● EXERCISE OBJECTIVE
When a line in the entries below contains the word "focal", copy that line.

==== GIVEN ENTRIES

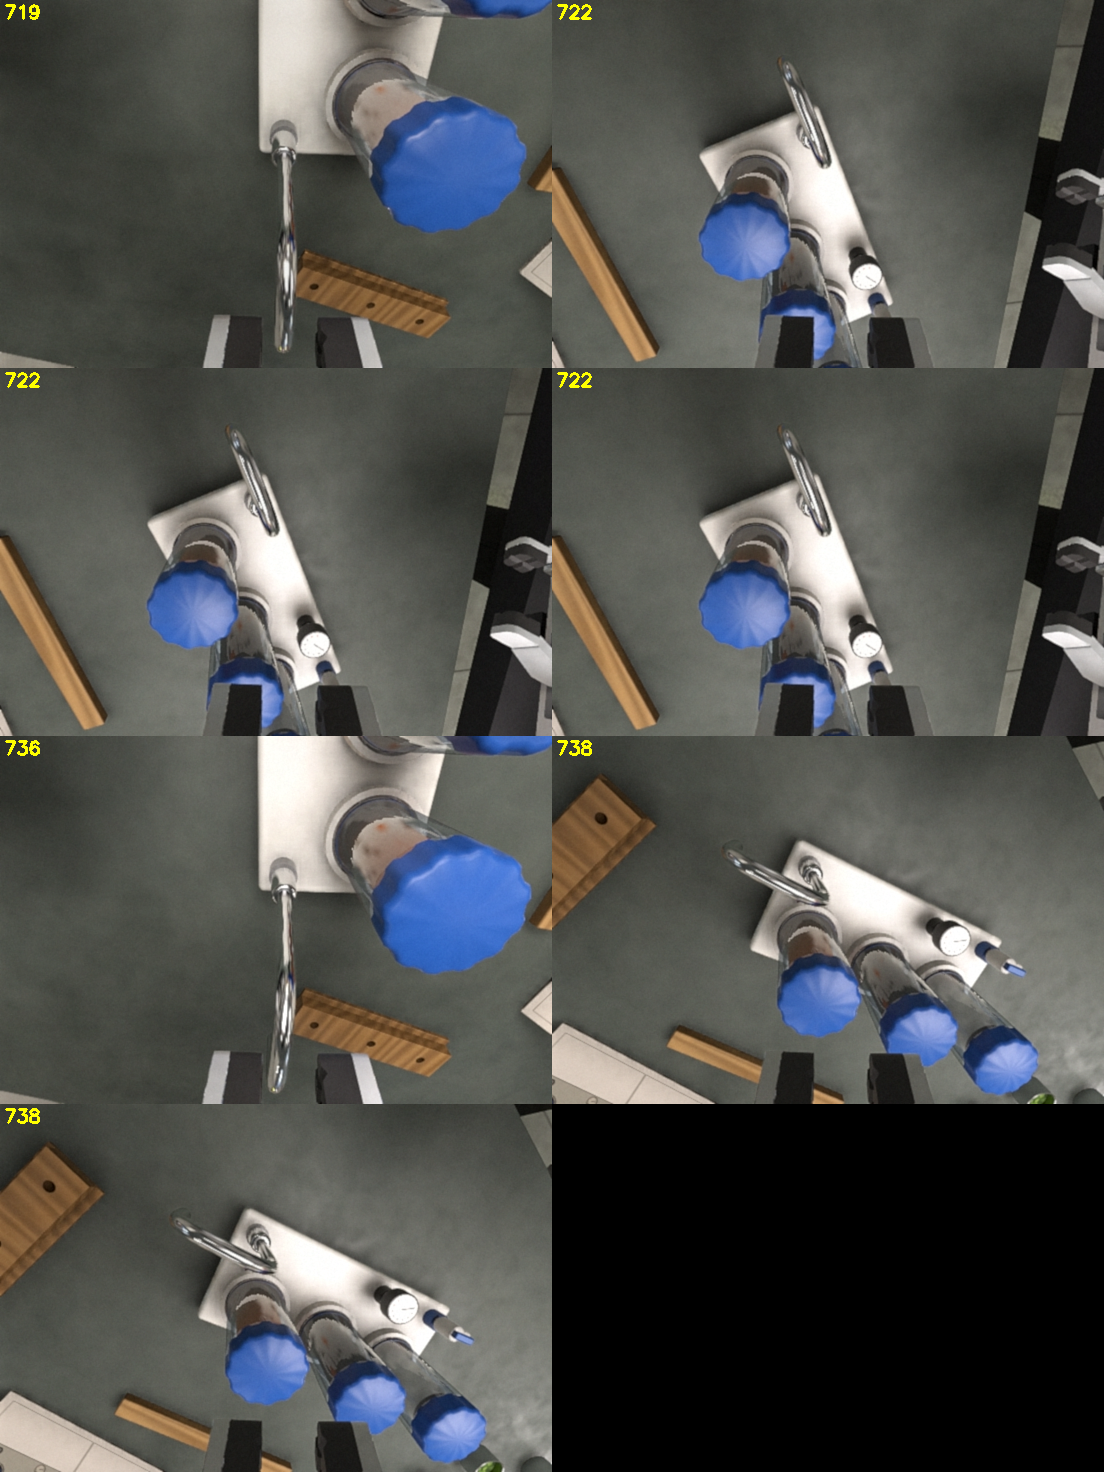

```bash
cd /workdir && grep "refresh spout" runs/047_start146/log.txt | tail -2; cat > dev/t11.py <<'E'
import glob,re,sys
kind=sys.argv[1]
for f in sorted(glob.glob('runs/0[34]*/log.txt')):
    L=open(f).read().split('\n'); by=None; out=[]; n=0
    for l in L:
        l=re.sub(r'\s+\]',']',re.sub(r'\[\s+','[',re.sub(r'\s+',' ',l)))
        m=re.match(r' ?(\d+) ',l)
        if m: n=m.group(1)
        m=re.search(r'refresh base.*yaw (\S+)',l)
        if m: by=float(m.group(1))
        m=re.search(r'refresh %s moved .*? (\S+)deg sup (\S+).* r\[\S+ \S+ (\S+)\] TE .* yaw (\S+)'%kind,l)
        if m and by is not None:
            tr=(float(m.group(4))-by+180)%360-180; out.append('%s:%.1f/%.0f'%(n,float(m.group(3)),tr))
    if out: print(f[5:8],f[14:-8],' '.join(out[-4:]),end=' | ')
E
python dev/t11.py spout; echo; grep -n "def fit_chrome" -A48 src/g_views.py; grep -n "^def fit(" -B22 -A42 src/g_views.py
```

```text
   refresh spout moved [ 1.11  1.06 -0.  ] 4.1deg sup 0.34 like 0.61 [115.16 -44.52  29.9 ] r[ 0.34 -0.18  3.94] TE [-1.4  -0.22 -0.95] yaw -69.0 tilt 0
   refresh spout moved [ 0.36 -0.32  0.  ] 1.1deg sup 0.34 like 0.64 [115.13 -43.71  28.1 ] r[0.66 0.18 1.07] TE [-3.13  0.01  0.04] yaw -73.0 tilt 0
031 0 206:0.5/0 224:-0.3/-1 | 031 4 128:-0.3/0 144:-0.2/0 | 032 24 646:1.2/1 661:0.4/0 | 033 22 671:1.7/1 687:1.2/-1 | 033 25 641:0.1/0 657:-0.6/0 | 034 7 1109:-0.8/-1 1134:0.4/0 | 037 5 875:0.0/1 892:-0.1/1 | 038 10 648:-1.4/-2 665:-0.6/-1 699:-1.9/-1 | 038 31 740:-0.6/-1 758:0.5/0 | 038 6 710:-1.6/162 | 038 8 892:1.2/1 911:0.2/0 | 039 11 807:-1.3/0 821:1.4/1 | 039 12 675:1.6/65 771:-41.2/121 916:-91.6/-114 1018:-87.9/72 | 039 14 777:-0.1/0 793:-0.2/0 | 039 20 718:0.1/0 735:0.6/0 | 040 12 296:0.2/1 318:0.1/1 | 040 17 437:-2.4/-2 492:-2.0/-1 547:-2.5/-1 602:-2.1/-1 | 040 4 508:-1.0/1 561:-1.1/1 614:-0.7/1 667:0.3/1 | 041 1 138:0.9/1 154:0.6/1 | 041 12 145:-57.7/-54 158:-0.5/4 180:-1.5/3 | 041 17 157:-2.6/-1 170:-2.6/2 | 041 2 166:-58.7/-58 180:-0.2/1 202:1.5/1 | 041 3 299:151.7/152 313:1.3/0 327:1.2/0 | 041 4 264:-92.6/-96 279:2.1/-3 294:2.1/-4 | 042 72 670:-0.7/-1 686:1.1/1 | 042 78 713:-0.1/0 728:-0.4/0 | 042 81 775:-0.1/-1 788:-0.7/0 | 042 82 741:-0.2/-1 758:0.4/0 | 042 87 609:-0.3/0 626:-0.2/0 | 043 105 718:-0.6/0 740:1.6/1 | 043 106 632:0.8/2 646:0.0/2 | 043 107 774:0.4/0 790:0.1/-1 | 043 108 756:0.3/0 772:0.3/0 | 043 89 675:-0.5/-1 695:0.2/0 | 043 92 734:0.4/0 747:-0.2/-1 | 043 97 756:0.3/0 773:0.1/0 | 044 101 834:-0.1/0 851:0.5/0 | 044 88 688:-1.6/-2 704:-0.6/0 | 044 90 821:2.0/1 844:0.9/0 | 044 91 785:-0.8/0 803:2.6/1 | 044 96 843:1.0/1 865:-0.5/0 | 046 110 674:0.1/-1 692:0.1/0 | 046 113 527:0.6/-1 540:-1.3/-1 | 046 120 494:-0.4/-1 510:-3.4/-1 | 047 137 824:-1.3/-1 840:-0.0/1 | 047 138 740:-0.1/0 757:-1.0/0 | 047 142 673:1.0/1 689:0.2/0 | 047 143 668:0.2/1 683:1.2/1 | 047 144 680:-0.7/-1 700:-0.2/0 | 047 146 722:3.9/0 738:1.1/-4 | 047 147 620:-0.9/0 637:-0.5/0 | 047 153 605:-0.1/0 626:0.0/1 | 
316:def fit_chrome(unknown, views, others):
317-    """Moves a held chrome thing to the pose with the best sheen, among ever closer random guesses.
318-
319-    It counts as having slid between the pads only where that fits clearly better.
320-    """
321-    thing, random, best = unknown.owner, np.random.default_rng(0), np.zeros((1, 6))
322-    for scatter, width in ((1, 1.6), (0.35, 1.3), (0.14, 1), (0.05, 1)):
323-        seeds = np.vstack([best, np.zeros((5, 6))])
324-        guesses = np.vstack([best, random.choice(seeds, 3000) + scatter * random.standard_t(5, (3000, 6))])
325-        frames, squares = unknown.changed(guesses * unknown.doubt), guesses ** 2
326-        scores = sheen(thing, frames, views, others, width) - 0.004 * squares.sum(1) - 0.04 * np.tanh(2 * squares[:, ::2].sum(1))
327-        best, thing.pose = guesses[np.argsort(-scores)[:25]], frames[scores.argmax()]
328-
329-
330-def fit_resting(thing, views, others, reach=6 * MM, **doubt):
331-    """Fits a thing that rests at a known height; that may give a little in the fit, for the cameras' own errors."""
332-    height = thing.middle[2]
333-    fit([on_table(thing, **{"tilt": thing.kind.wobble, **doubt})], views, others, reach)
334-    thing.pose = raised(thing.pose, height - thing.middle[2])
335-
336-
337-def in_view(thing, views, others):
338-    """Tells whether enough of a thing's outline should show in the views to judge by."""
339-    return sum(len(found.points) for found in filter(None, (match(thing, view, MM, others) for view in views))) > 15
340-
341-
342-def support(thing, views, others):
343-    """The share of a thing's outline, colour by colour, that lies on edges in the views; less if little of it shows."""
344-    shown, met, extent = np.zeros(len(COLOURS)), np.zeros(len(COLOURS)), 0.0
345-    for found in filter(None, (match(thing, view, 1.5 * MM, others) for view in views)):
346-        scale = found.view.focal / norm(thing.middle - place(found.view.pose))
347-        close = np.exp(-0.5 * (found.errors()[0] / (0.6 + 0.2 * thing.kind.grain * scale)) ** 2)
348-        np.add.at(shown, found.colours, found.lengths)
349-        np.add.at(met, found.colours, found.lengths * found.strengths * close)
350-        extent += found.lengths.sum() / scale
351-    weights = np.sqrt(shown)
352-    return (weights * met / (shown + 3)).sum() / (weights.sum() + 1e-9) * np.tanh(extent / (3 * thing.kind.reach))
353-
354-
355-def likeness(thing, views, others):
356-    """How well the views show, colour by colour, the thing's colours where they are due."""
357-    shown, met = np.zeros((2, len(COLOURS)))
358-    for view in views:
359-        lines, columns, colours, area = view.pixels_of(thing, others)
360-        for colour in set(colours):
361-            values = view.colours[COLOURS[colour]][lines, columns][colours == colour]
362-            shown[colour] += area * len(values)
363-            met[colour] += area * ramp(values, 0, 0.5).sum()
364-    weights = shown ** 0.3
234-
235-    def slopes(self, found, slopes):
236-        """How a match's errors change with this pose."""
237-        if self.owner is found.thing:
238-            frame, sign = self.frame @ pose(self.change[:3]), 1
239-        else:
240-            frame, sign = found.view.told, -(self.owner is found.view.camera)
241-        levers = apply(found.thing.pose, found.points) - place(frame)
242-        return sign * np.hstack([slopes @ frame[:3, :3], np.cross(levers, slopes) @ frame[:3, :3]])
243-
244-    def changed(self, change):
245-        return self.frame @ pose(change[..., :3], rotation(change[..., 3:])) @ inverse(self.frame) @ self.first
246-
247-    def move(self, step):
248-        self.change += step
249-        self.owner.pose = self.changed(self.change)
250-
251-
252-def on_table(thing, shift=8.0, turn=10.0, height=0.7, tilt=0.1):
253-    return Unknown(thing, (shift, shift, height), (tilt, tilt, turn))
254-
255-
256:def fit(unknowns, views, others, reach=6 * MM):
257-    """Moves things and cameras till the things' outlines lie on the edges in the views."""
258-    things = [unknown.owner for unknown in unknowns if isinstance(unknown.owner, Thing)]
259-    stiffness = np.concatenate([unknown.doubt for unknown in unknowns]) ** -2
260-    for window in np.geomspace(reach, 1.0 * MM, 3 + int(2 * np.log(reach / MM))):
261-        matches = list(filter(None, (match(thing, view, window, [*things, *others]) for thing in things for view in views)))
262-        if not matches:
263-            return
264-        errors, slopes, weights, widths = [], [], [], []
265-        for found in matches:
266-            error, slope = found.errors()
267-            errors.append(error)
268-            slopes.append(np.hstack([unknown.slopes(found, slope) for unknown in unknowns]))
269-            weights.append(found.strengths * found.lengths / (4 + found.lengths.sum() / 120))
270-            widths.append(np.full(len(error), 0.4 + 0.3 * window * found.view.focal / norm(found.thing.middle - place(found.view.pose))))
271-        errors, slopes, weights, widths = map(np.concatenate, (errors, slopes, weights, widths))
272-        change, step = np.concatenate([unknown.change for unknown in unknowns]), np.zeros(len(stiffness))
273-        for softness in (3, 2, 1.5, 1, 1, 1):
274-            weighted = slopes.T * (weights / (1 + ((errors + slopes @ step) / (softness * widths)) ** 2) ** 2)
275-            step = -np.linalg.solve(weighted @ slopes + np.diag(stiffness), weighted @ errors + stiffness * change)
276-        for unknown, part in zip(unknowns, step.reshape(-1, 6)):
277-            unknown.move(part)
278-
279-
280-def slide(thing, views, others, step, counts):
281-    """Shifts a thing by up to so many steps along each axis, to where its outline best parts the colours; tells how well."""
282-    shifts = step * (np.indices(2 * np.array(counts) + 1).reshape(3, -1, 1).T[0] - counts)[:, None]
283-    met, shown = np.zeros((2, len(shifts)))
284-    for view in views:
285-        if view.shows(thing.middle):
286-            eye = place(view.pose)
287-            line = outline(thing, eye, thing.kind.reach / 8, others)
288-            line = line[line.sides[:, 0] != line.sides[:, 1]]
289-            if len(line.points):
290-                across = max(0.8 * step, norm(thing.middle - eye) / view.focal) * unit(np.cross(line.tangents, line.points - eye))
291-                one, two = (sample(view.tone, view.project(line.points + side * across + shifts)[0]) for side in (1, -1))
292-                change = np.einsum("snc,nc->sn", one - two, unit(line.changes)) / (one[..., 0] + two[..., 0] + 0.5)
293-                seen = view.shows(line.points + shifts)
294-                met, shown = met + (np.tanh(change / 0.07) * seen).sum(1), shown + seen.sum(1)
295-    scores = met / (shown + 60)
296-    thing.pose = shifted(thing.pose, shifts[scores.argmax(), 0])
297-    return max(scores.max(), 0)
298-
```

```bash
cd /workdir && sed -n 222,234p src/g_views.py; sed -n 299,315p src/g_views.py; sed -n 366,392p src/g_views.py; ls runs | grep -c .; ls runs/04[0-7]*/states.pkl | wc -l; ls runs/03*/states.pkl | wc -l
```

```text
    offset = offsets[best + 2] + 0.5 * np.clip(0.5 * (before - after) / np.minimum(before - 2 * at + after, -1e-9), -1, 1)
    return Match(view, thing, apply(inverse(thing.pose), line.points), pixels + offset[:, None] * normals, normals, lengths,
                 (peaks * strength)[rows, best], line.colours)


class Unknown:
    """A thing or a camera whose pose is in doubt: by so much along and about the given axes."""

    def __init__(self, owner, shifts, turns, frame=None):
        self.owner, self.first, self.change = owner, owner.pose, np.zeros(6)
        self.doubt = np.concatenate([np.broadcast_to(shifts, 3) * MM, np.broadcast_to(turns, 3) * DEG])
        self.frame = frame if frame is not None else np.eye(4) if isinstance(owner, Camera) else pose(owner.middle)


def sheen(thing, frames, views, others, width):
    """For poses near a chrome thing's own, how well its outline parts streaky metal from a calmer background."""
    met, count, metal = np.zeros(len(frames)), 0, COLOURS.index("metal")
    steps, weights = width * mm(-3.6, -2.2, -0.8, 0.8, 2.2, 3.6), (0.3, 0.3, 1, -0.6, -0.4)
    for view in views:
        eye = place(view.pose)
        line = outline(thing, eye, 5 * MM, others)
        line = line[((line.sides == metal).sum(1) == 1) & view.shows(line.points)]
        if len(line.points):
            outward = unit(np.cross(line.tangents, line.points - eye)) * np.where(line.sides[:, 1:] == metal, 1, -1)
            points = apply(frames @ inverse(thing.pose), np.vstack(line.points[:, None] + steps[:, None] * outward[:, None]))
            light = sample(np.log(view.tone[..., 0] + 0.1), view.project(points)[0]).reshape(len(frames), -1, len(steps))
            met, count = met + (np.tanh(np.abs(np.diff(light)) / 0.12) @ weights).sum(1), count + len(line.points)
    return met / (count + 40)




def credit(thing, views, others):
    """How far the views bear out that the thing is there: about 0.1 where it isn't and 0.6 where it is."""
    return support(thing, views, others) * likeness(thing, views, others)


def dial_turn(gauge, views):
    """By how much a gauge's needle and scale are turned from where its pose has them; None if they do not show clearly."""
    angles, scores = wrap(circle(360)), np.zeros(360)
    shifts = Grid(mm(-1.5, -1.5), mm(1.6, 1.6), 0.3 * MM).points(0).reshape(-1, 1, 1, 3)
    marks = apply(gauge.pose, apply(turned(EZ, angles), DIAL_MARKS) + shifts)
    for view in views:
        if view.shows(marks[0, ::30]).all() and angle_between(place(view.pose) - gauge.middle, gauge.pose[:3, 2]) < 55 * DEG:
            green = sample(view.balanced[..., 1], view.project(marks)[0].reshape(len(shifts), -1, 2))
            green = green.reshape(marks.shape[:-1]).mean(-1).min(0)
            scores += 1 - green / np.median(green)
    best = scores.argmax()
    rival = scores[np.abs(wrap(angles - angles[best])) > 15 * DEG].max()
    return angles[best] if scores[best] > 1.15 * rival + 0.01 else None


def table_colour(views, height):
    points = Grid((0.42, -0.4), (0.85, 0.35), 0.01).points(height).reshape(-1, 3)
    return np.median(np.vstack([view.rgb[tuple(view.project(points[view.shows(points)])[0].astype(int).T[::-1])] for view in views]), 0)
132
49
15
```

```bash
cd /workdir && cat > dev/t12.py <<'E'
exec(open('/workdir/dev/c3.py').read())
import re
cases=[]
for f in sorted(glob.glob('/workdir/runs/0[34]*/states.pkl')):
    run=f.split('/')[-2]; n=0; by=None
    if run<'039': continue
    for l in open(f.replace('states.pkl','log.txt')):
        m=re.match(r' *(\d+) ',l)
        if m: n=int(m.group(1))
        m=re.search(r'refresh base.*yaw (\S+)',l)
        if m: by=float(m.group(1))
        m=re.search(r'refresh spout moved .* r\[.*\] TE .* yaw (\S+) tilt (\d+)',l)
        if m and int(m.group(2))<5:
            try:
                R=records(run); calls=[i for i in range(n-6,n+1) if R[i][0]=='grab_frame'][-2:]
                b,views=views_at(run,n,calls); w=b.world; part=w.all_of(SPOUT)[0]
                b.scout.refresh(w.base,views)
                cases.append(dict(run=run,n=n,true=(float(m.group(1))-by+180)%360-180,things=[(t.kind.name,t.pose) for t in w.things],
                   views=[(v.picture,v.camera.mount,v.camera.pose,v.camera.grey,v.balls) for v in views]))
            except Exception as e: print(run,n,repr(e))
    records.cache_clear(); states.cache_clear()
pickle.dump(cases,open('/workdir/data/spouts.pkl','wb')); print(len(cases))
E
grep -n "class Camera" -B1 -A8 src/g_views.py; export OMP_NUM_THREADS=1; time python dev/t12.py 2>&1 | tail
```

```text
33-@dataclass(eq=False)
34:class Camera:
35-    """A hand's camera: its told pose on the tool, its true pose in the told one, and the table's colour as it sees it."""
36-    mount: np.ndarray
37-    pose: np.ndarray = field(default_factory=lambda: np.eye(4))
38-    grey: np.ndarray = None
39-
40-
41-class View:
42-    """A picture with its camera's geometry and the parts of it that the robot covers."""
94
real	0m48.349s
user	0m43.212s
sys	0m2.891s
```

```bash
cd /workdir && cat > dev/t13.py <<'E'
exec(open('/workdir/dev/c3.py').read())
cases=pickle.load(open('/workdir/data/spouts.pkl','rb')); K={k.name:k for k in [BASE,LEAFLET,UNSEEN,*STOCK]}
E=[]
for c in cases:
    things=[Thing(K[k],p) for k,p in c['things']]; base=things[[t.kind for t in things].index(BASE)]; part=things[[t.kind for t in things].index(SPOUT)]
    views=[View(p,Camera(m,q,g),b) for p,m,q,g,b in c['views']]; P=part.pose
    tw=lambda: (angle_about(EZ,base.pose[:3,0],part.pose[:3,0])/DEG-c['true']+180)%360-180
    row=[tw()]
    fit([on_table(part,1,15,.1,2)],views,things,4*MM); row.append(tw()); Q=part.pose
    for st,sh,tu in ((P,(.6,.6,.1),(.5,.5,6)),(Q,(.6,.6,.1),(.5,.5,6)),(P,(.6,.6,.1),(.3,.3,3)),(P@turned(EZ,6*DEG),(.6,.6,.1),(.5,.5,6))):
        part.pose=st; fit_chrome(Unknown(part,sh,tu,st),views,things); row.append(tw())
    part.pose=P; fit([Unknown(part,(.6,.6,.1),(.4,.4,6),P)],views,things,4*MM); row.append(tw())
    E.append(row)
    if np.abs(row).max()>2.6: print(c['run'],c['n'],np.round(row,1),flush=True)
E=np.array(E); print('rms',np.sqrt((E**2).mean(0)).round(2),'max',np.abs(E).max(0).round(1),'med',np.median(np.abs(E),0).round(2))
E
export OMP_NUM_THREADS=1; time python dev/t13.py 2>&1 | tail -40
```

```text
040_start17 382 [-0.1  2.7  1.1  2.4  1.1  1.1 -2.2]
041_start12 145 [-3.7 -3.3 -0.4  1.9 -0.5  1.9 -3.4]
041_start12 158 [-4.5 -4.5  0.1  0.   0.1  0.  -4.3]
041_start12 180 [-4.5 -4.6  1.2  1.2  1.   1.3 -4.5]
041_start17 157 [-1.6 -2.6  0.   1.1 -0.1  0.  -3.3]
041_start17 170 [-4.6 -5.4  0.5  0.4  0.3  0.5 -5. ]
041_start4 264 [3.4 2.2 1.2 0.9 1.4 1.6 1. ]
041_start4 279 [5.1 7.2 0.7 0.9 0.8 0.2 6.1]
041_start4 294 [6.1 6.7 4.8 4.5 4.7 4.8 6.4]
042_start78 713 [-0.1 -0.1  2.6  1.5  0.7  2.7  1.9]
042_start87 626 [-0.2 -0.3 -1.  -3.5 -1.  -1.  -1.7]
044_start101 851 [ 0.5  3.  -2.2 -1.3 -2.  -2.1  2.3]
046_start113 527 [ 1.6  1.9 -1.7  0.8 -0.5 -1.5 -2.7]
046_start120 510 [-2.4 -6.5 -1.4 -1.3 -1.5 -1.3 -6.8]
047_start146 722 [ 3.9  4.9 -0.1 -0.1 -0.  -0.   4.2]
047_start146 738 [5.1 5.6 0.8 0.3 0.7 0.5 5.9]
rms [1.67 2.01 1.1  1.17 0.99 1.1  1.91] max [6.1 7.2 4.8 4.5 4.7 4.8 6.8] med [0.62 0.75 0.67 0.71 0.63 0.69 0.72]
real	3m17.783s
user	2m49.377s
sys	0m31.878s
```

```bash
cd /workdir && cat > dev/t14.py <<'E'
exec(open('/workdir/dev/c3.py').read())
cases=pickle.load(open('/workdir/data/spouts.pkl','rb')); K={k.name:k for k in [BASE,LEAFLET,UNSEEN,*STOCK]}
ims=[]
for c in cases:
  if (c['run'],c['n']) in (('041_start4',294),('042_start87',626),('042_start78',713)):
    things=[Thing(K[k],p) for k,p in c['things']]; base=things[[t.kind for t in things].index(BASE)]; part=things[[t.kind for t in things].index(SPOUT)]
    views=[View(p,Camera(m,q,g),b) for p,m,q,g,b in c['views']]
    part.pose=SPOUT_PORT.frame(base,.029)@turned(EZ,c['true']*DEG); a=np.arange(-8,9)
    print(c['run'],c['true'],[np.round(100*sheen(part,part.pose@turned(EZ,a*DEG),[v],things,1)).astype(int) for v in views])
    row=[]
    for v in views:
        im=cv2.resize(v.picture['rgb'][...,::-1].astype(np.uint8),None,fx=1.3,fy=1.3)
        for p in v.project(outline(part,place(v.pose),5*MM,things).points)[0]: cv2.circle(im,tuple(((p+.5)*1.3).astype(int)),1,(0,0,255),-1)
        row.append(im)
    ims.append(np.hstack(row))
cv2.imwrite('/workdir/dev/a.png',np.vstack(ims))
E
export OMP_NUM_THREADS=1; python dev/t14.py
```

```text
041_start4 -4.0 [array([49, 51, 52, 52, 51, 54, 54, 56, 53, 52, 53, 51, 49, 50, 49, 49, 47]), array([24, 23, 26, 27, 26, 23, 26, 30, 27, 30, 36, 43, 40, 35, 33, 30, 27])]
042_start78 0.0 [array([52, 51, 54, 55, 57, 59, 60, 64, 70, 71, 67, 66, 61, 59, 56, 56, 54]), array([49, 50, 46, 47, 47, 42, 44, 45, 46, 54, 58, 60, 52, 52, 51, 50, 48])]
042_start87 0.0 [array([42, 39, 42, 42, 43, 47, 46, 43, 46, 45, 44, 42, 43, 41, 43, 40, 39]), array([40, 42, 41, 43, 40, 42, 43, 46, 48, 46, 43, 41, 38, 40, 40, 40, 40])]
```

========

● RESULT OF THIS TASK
346-        scale = found.view.focal / norm(thing.middle - place(found.view.pose))
270-            widths.append(np.full(len(error), 0.4 + 0.3 * window * found.view.focal / norm(found.thing.middle - place(found.view.pose))))
290-                across = max(0.8 * step, norm(thing.middle - eye) / view.focal) * unit(np.cross(line.tangents, line.points - eye))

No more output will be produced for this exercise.